The Story of a Street Child

Natural Spring

Aaron was only 11 when he became a street child. His brother & sister were both killed on the street. Here are their stories as told by Aaron…

Life was good when I was young. I lived with my parents and our home was relaxed, but then things changed. My Dad started drinking heavily and his behaviour grew aggressive. It seemed like the alcohol had taken my Dad and replaced him with a different person; someone mean and angry. One-day Dad beat Mum so badly that she was left in a critical condition. When Mum recovered, she left us. That was the last time I saw her. Not long after that my sister left too, she was running from our Father’s beatings.

Dad didn’t like being alone so he ended up re-marrying, but my stepmother wasn’t too fond of us. Sometimes she blamed us for things we hadn’t done to provoke Dad into beating us. My brothers didn’t put up with it for very long before they decided to run away. I would have left too if I’d known where to go, instead I was the only child left at home.

When I was ten years old, my Dad and step-mum abandoned me and moved to a differed district. As Dad was walking out he said that I’d have to fend for myself. The neighbours occasionally fed me but most of the time I was hungry and had to steal to eat. Eventually I was caught and in keeping with our custom the village forced me to leave. They would have killed me if I’d tried to stay; that’s what happens to thieves. The only place I could go was to my maternal land (my Mum’s family), but when I arrived my Uncle refused to take me in. He said that he had no wife and was struggling to find food for his own family. Uncle told me to go back where I had come from, to my Dad’s land, but I don’t think he knew that I’d been expatriated for stealing.

With nowhere to go I followed the roads to a small trading center. I found a coffin workshop which closed overnight and figured out how to sneak inside to sleep in their coffins. I was the only person inside that building at night. I used to wake myself up before dawn so that the owner wouldn’t find me, then walk to the main city to find food and water. I got to know many of the street children but they thought I had a home to go to; I didn’t tell them that I slept in a coffin.

I was eleven years old when I arrived on the street and I lived there for two years. Eventually I started sleeping with my new friends in the city, underneath the market stalls. Most of the other street kids had jobs so they helped me find work in an abattoir. I used to hold the cows’ legs while they were being slaughtered and in exchange the owner gave me small pieces of meat. Sometimes I would roast the meat over a fire and eat it myself, other times I would sell it to buy water. Hunger was part of our daily lives; our jobs didn’t pay enough to eat. Often we found ourselves stealing from market stalls – sometimes bread, sometimes cassava. I never did big burglaries though and I never pick pocketed. Those things scared me; the community kills anyone who is caught in a burglary. I used to pray that God would provide food to keep me from having to do that. I’m not a thief by nature, I was stealing to survive.

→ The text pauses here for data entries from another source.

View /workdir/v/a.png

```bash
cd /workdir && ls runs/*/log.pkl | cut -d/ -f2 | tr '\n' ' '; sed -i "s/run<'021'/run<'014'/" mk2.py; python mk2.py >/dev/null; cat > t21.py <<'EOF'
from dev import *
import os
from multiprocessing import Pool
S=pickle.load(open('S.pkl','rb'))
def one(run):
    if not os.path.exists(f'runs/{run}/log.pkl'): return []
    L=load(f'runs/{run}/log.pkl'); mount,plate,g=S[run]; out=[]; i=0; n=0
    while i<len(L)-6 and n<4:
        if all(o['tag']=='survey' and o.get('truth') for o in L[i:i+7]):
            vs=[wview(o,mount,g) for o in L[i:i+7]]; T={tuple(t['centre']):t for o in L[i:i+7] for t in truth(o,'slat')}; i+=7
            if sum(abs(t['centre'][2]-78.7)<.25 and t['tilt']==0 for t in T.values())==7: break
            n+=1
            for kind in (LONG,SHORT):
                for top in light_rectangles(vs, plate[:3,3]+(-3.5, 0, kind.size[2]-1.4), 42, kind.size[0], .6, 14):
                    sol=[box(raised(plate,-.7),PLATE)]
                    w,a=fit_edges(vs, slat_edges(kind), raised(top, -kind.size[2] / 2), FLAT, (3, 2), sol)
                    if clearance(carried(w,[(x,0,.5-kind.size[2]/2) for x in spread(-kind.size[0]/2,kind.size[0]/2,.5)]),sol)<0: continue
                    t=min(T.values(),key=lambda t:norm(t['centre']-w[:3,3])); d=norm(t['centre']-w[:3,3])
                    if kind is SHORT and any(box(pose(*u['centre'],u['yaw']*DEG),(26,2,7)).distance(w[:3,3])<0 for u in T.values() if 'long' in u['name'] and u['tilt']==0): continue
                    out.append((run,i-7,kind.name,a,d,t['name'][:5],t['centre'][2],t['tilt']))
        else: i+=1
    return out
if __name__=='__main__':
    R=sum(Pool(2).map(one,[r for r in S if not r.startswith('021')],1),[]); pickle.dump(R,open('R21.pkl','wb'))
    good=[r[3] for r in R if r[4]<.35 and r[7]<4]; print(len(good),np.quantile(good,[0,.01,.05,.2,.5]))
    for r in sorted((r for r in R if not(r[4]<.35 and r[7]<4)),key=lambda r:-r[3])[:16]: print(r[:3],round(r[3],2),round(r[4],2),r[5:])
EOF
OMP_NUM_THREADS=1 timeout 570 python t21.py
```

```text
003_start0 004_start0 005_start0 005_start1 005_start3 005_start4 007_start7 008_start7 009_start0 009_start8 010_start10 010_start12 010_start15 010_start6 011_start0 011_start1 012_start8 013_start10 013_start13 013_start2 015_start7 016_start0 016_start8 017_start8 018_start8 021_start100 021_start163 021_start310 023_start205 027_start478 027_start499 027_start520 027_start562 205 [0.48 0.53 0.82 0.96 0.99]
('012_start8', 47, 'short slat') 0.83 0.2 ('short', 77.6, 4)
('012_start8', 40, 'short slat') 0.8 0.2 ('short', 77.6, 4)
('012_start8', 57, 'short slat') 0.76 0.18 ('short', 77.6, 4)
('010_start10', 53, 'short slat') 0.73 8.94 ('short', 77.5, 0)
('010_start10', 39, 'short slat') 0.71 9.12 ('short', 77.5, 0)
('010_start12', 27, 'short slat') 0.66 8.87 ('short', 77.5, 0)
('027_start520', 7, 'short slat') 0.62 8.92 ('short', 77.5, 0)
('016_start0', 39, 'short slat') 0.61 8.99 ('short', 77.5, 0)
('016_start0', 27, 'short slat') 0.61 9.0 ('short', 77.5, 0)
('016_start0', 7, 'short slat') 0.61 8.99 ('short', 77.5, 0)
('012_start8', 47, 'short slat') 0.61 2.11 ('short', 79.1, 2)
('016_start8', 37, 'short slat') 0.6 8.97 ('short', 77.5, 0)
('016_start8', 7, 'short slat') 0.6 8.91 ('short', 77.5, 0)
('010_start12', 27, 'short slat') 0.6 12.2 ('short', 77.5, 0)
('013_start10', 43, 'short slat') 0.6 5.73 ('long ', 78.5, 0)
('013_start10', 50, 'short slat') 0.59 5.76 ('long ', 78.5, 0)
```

After a few months in town I found my older brother. He was earning big money doing robberies with his gang and sometimes he shared his profits with me. He once gave me 1,500 shillings (USD 40¢) to start a business selling plastic bags. I purchased a box of bags then sold them individually to shop owners, which doubled the money I had. The business was successful and finally I didn’t have to steal; until one night while I was sleeping someone robbed me and left me with nothing. Once again I couldn’t afford food. I gave my best effort to not return to stealing, but as my hunger grew my resolve faded and eventually I joined in one of my friends’ endeavors. We stole from a woman and made 13,000 shillings (USD $3.60), of which my share was USD $0.80. I used half of it to buy plastic bags and with the other half I bought myself dinner.

When I was twelve years old I found my sister on the street. She was doing prostitution and had given birth to three children. She was only fifteen years old. One of the kids was still with her, so I started sleeping beside them and helping with the child. One day the other prostitutes sent us away, but that turned out to be a good thing because my sister ended up with a hotel job washing dishes. The owner paid her with leftover food which we always gave to the child.

In the cold season we often built fires to keep warm. If anyone had water we would boil it to drink, and occasionally someone would have meat to roast. One evening a stranger approached us while we were talking around the flames. All of my friends ran away, but for a reason that I can’t define, I stayed behind. That man was Uncle Tom (Hope Street’s social worker). He stayed with me for a long time and I ended up telling him everything. Uncle Tom slept on the street with us that night. When he left the next morning we made an appointment to meet up during the day.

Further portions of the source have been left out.